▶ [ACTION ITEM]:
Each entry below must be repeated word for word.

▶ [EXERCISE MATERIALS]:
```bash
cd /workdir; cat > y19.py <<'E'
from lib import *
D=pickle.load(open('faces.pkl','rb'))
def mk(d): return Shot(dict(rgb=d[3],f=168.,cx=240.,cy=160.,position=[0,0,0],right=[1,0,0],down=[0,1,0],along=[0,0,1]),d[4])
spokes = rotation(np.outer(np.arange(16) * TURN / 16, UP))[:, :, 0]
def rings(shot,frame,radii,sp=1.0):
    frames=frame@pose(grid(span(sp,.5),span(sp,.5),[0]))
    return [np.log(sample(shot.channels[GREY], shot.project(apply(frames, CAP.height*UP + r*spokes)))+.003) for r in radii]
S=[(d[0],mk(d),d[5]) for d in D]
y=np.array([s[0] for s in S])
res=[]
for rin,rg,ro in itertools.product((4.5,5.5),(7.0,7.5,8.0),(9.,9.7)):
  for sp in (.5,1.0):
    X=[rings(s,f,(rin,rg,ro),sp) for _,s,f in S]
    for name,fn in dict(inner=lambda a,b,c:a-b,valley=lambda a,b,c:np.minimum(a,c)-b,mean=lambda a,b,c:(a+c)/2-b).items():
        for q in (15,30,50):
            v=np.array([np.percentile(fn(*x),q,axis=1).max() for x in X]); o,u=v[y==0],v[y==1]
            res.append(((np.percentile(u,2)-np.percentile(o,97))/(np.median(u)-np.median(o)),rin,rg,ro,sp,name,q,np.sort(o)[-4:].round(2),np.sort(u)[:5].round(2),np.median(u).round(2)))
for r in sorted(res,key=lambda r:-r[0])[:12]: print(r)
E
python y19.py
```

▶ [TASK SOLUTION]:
```bash
cd /workdir; cat > y19.py <<'E'
from lib import *
D=pickle.load(open('faces.pkl','rb'))
def mk(d): return Shot(dict(rgb=d[3],f=168.,cx=240.,cy=160.,position=[0,0,0],right=[1,0,0],down=[0,1,0],along=[0,0,1]),d[4])
spokes = rotation(np.outer(np.arange(16) * TURN / 16, UP))[:, :, 0]
def rings(shot,frame,radii,sp=1.0):
    frames=frame@pose(grid(span(sp,.5),span(sp,.5),[0]))
    return [np.log(sample(shot.channels[GREY], shot.project(apply(frames, CAP.height*UP + r*spokes)))+.003) for r in radii]
S=[(d[0],mk(d),d[5]) for d in D]
y=np.array([s[0] for s in S])
res=[]
for rin,rg,ro in itertools.product((4.5,5.5),(7.0,7.5,8.0),(9.,9.7)):
  for sp in (.5,1.0):
    X=[rings(s,f,(rin,rg,ro),sp) for _,s,f in S]
    for name,fn in dict(inner=lambda a,b,c:a-b,valley=lambda a,b,c:np.minimum(a,c)-b,mean=lambda a,b,c:(a+c)/2-b).items():
        for q in (15,30,50):
            v=np.array([np.percentile(fn(*x),q,axis=1).max() for x in X]); o,u=v[y==0],v[y==1]
            res.append(((np.percentile(u,2)-np.percentile(o,97))/(np.median(u)-np.median(o)),rin,rg,ro,sp,name,q,np.sort(o)[-4:].round(2),np.sort(u)[:5].round(2),np.median(u).round(2)))
for r in sorted(res,key=lambda r:-r[0])[:12]: print(r)
E
python y19.py
```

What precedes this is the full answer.